If you’re the kind of person who enjoys writing a journal (discussed in Habit 1), you can add a gratitude journal to your practice. Every morning, jot down three things you’re thankful for. They don’t have to be big.

“True happiness is to enjoy the present, without anxious dependence upon the future, not to amuse ourselves with either hopes or fears but to rest satisfied with what we have, which is sufficient, for he that is so wants nothing. The greatest blessings of mankind are within us and within our reach. A wise man is content with his lot, whatever it may be, without wishing for what he has not.”

– Seneca

Habit 3: Physical Exercise (Askesis)

While exercise is clearly not a uniquely Stoic practice, it does compliment the values we’re looking to build and, if you’re anything like me, provides a needed kick to wake up properly in the morning.

“No man has the right to be an amateur in the matter of physical training. It is a shame for a man to grow old without seeing the beauty and strength of which his body is capable.”

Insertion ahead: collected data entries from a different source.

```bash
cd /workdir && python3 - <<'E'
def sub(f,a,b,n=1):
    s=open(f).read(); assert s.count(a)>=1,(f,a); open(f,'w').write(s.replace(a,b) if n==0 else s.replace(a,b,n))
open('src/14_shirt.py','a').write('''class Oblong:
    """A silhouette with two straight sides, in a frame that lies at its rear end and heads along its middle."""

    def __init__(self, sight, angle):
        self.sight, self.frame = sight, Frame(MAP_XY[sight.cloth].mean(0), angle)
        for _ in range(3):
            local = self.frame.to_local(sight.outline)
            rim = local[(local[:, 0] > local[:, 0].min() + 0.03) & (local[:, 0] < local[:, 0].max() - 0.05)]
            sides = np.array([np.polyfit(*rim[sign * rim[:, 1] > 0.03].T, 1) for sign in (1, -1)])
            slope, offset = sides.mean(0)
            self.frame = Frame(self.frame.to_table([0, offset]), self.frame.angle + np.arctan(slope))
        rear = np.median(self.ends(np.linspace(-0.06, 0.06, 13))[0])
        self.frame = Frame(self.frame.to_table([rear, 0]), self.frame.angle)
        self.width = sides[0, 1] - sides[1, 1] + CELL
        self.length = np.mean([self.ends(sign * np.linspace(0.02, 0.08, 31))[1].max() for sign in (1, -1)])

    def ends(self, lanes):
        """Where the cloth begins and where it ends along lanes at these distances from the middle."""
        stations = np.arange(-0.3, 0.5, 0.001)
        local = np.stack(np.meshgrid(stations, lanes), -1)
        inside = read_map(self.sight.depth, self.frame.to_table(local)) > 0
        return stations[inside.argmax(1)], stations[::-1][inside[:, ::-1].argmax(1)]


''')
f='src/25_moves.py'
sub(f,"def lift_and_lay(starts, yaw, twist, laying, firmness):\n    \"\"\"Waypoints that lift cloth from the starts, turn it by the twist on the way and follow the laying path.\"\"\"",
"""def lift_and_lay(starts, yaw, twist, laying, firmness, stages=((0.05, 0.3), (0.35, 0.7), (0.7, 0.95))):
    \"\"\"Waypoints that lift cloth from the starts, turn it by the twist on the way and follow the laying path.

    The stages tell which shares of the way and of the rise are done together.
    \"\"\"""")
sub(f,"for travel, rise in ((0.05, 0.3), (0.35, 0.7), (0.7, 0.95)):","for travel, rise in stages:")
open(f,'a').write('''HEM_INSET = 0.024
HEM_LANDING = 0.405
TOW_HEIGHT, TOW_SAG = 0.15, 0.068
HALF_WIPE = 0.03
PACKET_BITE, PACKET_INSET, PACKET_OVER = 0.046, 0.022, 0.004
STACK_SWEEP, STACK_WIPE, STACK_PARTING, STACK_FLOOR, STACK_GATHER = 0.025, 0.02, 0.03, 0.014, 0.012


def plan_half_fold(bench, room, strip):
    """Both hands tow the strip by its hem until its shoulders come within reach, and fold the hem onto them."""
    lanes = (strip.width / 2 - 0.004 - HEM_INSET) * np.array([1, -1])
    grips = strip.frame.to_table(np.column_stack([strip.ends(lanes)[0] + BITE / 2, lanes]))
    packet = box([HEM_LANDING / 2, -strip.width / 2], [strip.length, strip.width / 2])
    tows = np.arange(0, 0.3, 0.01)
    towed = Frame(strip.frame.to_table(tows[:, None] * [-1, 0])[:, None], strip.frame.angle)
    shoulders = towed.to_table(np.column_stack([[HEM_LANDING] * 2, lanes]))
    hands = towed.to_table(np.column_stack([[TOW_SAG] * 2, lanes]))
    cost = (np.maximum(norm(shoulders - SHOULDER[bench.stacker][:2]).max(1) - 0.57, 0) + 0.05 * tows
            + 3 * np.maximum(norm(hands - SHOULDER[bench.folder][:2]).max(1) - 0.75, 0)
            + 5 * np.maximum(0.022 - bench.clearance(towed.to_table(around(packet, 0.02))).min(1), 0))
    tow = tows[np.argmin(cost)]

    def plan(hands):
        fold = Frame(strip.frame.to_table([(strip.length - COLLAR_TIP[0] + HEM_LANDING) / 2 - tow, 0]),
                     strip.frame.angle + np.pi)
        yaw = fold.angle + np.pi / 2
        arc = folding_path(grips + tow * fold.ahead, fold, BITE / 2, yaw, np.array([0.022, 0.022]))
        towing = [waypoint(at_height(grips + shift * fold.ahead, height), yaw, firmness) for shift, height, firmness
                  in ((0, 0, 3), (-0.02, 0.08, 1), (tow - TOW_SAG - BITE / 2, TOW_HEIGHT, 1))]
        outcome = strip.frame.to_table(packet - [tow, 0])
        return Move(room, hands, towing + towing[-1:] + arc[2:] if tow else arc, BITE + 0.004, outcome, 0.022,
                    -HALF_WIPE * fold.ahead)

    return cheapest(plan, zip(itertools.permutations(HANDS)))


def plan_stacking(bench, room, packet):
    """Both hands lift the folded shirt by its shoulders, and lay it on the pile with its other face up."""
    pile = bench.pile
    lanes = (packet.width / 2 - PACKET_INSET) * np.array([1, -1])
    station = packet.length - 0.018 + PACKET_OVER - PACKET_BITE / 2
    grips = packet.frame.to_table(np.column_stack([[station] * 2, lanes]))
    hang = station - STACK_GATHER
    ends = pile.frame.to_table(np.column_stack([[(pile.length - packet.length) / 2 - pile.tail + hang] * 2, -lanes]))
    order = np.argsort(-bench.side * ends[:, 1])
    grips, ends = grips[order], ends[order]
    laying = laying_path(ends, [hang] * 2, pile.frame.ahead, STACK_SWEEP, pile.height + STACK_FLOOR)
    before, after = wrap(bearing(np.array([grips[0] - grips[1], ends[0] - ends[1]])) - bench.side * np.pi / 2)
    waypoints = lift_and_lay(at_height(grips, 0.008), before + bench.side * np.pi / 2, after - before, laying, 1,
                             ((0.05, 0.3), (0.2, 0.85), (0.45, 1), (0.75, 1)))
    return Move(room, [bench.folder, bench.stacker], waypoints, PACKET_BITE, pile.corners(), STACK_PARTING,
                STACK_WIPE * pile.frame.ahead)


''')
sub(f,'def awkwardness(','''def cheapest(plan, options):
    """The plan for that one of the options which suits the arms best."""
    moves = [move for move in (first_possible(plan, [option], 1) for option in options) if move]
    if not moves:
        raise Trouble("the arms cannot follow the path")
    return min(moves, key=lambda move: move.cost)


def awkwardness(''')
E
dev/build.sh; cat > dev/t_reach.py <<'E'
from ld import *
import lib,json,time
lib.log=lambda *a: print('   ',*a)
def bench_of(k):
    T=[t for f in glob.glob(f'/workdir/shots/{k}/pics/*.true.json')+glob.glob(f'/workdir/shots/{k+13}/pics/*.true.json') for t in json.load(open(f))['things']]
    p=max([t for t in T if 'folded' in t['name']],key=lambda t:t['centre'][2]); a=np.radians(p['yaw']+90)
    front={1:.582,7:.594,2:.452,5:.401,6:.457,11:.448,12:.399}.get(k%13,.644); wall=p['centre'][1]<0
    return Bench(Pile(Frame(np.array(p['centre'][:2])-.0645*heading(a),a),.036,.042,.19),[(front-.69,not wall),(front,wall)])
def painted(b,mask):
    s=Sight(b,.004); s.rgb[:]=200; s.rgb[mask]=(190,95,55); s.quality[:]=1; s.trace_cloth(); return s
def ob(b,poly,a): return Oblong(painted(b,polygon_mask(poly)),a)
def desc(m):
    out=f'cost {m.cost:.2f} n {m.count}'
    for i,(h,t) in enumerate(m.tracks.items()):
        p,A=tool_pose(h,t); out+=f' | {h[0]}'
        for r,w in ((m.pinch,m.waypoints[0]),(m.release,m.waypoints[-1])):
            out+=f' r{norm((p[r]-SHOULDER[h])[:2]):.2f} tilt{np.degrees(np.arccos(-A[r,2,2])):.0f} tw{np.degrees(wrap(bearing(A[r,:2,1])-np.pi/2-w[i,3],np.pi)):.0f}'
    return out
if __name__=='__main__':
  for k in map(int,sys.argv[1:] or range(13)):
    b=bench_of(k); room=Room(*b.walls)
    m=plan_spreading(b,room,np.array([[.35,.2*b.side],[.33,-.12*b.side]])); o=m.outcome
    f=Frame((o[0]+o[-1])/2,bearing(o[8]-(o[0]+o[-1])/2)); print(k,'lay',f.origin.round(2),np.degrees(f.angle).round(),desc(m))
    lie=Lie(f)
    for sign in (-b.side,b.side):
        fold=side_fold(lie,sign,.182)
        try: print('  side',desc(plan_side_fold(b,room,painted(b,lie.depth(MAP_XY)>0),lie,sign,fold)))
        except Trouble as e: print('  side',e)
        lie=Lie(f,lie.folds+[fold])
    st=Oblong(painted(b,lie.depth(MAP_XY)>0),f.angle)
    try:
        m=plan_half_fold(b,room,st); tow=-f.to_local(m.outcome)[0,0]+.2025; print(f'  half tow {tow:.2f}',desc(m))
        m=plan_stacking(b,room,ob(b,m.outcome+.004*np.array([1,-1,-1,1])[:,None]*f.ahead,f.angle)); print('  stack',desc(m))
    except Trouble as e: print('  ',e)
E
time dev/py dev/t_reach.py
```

The philosopher Chrysippus was known to be a long-distance runner, the Stoic Cleanthes was a boxer, and the founder of Stoicism, Zeno of Citium, was an active merchant.

Even Plato, whom the Stoics loved, was an avid wrestler.

To these men, their philosophy was not simply theory and debate, it was something to put into practice, and exercise was an excellent compliment to the mental component of their way of life.

Through exercise, we build discipline, strength, and routine and improve both our mental and physical health.

It can be as simple as stretching or as exerting as a hard run. Whatever it is, a morning routine with exercise is almost always better than one without it.

Page Break Image of a Greek Temple

Habit 4: Planning and Prioritizing (PhronEsis)

A Definition: The ancient Greek word ‘Phronesis’ (φρόνησῐς) is a branch of wisdom related to taking practical action towards a desired end. The principle is made up of both making sound judgments and behaving with excellence of character. The principle was a common subject of discussion in ancient Greek philosophy.

You may have already guessed that this principle is core to the practice of Stoic philosophy. The Stoics believed that wisdom was one of the four core virtues we should concern ourselves with, the others being courage, justice, and temperance.

This can be used in our morning routine to think about the day ahead and choose, ahead of time, how we wish to carry ourselves.

First say to yourself what you would be; and then do what you have to do. If evil be spoken of you and it be true, correct yourself, if it be a lie, laugh at it.


Over your morning coffee or tea, you can think of the choices you’ll face and ask yourself, “What would a wise Stoic mentor advise?”

Remember, the goal of following our own Stoic morning routine is not just to prepare for the day ahead but also to develop a resilient and focused mindset that will help you navigate life’s challenges as they present themselves day-to-day.

These practices are flexible, and you can adapt them to suit your own personal needs and circumstances.